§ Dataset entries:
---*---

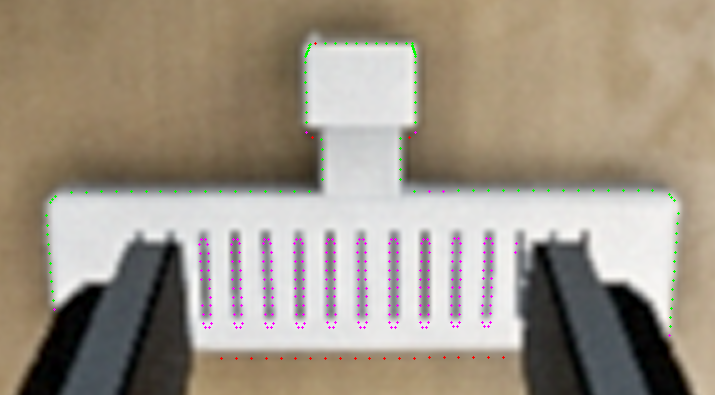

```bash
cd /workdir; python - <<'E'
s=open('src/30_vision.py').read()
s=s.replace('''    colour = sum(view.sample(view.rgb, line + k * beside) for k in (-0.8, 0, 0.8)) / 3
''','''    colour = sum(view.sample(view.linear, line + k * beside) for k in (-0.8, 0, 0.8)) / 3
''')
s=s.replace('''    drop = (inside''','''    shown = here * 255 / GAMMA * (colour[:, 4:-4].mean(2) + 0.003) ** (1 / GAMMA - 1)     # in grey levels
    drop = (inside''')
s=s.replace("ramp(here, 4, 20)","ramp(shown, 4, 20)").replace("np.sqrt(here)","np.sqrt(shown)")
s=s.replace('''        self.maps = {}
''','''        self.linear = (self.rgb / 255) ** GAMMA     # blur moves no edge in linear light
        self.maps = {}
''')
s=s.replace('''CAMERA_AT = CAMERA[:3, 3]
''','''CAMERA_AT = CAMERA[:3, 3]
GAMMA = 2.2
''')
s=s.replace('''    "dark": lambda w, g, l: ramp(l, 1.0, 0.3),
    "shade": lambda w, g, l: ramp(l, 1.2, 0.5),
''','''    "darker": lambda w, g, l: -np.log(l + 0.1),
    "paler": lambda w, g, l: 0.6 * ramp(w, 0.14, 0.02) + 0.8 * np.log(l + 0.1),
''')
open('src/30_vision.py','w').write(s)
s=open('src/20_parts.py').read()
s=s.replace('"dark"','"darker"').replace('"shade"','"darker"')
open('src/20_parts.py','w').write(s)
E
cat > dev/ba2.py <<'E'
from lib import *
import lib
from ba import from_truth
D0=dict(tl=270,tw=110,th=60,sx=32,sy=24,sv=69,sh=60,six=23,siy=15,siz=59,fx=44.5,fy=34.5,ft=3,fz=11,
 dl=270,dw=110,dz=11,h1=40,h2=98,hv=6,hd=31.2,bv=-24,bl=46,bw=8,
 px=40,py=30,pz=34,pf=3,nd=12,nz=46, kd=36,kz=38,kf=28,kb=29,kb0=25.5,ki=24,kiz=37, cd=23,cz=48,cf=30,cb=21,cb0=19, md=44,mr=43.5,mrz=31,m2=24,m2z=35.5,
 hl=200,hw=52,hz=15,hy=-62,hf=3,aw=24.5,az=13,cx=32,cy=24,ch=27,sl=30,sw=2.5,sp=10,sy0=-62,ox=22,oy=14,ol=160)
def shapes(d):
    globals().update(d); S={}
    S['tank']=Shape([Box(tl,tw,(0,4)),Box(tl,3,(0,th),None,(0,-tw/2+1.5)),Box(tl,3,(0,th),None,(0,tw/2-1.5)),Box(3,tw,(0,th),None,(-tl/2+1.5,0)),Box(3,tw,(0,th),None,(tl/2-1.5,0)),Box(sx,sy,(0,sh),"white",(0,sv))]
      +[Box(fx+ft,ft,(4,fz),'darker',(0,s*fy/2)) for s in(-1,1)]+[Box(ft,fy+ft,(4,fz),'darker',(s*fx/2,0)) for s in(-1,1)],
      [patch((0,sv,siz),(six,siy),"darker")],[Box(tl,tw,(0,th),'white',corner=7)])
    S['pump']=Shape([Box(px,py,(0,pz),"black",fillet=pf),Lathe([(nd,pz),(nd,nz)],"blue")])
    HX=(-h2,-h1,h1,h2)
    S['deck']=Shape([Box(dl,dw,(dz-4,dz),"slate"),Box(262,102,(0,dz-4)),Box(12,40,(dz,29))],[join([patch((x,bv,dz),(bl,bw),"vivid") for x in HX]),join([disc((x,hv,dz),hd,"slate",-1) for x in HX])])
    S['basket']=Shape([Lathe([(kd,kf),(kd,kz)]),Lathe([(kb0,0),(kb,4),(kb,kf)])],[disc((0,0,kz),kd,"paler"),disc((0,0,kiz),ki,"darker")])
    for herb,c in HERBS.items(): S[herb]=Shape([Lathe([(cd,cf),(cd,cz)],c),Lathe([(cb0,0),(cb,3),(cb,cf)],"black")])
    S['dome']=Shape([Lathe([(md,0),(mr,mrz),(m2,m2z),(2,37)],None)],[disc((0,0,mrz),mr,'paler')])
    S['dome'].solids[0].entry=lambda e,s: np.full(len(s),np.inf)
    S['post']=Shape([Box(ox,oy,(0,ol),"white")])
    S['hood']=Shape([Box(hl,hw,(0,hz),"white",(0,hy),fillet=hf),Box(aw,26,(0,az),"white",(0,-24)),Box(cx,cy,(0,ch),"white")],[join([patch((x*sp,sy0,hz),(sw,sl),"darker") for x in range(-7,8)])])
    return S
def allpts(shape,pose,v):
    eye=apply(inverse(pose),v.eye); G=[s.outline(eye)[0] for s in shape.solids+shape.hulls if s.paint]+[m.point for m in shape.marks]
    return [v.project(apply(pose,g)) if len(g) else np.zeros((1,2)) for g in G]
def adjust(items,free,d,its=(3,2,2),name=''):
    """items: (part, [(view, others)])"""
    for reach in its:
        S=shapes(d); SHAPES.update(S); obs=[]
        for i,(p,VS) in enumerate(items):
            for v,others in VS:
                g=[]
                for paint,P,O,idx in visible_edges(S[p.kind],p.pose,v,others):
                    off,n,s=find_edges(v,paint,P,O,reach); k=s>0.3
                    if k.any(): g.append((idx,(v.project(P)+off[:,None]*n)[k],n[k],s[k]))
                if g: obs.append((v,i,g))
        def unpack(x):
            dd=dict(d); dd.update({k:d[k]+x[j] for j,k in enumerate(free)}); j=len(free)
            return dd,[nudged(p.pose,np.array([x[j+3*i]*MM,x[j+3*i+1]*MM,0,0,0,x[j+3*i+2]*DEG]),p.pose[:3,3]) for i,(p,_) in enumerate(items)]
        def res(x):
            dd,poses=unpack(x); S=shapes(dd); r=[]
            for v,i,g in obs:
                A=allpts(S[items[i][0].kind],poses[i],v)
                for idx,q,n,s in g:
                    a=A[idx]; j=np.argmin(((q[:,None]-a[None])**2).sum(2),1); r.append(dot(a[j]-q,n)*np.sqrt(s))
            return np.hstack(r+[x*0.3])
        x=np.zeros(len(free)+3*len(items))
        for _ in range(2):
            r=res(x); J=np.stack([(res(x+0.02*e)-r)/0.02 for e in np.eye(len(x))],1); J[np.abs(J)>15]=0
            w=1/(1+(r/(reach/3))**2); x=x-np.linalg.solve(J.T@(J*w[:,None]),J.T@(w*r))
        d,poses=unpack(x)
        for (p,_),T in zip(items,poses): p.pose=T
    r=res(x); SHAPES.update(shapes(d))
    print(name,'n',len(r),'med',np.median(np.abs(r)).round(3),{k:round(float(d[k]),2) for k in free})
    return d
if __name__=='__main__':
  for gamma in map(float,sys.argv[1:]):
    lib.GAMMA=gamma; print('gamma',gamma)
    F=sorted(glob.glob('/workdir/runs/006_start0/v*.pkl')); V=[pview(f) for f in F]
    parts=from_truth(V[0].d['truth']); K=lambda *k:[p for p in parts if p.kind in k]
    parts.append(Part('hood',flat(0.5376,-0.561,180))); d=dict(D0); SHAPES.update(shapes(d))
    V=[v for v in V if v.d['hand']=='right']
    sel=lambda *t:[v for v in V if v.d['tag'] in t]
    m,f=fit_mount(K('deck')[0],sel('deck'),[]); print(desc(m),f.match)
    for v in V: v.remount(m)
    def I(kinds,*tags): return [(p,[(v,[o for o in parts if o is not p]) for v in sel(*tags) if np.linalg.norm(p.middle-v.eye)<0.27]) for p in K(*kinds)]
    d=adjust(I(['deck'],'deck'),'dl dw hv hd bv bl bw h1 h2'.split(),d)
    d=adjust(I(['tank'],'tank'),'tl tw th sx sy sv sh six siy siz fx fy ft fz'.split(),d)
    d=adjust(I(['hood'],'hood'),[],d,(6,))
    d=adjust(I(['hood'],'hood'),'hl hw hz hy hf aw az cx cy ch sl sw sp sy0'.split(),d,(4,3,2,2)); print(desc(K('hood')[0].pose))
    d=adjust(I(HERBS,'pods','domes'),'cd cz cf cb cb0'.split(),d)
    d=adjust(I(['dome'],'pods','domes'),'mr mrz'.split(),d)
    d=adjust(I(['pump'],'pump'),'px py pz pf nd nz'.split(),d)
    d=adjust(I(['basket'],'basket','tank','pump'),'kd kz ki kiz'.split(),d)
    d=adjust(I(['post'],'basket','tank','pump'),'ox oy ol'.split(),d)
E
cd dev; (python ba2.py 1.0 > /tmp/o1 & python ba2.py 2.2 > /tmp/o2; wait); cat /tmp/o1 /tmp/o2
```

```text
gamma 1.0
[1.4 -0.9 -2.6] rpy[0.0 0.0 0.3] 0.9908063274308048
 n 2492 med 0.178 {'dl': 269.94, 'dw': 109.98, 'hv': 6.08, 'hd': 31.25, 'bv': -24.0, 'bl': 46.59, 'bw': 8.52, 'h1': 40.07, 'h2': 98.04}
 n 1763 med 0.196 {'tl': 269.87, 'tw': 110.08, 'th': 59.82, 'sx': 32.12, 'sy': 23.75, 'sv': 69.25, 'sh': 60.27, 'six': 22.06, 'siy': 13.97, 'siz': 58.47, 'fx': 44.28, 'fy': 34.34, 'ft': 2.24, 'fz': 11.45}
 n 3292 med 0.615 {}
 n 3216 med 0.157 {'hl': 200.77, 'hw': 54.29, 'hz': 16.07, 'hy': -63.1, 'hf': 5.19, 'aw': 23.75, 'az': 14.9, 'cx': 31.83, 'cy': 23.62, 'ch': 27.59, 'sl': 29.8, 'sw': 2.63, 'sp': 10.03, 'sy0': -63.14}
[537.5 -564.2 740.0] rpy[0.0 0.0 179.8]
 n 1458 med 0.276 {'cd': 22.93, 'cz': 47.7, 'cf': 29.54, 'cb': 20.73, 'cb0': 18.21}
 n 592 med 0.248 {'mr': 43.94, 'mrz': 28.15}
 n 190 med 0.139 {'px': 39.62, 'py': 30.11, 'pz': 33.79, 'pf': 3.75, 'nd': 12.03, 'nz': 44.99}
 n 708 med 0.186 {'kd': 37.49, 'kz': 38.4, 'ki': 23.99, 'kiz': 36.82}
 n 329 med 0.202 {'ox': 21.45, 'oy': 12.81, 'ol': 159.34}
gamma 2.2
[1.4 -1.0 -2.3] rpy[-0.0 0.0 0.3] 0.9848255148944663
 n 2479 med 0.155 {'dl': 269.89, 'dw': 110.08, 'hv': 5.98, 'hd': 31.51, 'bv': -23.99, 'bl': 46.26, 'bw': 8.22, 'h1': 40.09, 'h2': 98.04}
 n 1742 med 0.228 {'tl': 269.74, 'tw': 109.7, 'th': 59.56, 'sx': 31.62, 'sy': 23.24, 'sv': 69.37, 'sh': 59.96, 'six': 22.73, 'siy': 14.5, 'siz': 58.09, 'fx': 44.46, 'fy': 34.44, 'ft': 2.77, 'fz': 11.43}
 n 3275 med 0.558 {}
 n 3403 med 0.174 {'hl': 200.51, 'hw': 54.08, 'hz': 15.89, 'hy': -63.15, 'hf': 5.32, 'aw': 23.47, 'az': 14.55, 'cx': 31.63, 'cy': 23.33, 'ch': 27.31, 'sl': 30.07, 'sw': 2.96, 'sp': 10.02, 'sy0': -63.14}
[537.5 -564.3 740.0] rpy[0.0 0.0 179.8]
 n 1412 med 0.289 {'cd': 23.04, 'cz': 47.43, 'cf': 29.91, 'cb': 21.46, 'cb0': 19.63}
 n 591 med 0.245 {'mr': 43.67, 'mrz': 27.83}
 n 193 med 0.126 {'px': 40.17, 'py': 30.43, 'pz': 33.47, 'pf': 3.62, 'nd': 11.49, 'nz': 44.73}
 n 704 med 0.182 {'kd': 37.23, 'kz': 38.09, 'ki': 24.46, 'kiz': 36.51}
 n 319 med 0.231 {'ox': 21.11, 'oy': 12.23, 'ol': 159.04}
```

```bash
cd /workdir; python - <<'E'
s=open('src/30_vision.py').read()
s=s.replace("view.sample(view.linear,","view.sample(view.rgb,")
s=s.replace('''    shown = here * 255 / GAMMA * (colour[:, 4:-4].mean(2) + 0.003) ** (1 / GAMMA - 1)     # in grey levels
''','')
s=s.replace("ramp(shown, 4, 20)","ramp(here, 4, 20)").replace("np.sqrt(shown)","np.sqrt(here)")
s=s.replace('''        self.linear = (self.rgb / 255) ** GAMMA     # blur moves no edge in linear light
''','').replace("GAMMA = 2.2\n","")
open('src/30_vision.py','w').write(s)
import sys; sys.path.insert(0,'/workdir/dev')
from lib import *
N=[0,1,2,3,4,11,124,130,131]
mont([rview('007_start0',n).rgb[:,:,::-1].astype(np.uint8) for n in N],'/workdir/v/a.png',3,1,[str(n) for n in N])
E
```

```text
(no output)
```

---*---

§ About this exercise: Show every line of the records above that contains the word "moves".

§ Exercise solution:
''','''        self.linear = (self.rgb / 255) ** GAMMA     # blur moves no edge in linear light
s=s.replace('''        self.linear = (self.rgb / 255) ** GAMMA     # blur moves no edge in linear light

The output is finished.